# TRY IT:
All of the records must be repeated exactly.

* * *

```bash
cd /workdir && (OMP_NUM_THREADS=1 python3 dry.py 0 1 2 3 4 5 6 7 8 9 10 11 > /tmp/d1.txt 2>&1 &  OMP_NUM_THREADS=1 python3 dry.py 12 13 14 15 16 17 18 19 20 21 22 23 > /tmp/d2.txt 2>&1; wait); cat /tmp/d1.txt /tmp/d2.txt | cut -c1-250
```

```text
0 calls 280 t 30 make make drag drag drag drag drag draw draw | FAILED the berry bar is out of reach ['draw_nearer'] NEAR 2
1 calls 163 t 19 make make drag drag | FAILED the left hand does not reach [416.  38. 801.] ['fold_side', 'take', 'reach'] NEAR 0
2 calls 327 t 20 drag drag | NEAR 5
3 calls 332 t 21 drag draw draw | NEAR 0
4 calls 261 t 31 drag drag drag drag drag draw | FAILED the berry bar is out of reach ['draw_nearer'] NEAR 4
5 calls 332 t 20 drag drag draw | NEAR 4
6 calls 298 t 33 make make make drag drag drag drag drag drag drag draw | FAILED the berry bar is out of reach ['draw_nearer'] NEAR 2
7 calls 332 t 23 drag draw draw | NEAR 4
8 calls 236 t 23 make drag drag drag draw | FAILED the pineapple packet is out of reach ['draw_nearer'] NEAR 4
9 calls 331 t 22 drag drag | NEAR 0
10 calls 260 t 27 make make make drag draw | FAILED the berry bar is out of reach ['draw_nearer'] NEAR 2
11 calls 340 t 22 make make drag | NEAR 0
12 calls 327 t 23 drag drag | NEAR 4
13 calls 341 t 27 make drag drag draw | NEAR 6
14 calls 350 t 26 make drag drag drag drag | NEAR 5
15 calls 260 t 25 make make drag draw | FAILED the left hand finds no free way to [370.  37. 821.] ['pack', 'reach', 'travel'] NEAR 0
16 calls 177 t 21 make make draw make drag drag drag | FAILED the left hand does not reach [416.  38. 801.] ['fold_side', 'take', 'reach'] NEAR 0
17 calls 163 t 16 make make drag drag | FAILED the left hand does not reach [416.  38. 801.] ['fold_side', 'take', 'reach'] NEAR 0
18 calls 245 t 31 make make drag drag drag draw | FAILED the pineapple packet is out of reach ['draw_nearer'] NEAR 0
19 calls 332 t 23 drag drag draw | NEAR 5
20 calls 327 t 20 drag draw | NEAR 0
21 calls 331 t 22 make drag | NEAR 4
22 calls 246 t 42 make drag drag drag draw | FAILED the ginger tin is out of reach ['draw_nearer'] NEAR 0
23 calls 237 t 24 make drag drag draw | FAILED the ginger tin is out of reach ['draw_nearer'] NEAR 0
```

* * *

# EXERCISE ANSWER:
```bash
cd /workdir && (OMP_NUM_THREADS=1 python3 dry.py 0 1 2 3 4 5 6 7 8 9 10 11 > /tmp/d1.txt 2>&1 &  OMP_NUM_THREADS=1 python3 dry.py 12 13 14 15 16 17 18 19 20 21 22 23 > /tmp/d2.txt 2>&1; wait); cat /tmp/d1.txt /tmp/d2.txt | cut -c1-250
```

```text
0 calls 280 t 30 make make drag drag drag drag drag draw draw | FAILED the berry bar is out of reach ['draw_nearer'] NEAR 2
1 calls 163 t 19 make make drag drag | FAILED the left hand does not reach [416.  38. 801.] ['fold_side', 'take', 'reach'] NEAR 0
2 calls 327 t 20 drag drag | NEAR 5
3 calls 332 t 21 drag draw draw | NEAR 0
4 calls 261 t 31 drag drag drag drag drag draw | FAILED the berry bar is out of reach ['draw_nearer'] NEAR 4
5 calls 332 t 20 drag drag draw | NEAR 4
6 calls 298 t 33 make make make drag drag drag drag drag drag drag draw | FAILED the berry bar is out of reach ['draw_nearer'] NEAR 2
7 calls 332 t 23 drag draw draw | NEAR 4
8 calls 236 t 23 make drag drag drag draw | FAILED the pineapple packet is out of reach ['draw_nearer'] NEAR 4
9 calls 331 t 22 drag drag | NEAR 0
10 calls 260 t 27 make make make drag draw | FAILED the berry bar is out of reach ['draw_nearer'] NEAR 2
11 calls 340 t 22 make make drag | NEAR 0
12 calls 327 t 23 drag drag | NEAR 4
13 calls 341 t 27 make drag drag draw | NEAR 6
14 calls 350 t 26 make drag drag drag drag | NEAR 5
15 calls 260 t 25 make make drag draw | FAILED the left hand finds no free way to [370.  37. 821.] ['pack', 'reach', 'travel'] NEAR 0
16 calls 177 t 21 make make draw make drag drag drag | FAILED the left hand does not reach [416.  38. 801.] ['fold_side', 'take', 'reach'] NEAR 0
17 calls 163 t 16 make make drag drag | FAILED the left hand does not reach [416.  38. 801.] ['fold_side', 'take', 'reach'] NEAR 0
18 calls 245 t 31 make make drag drag drag draw | FAILED the pineapple packet is out of reach ['draw_nearer'] NEAR 0
19 calls 332 t 23 drag drag draw | NEAR 5
20 calls 327 t 20 drag draw | NEAR 0
21 calls 331 t 22 make drag | NEAR 4
22 calls 246 t 42 make drag drag drag draw | FAILED the ginger tin is out of reach ['draw_nearer'] NEAR 0
23 calls 237 t 24 make drag drag draw | FAILED the ginger tin is out of reach ['draw_nearer'] NEAR 0
```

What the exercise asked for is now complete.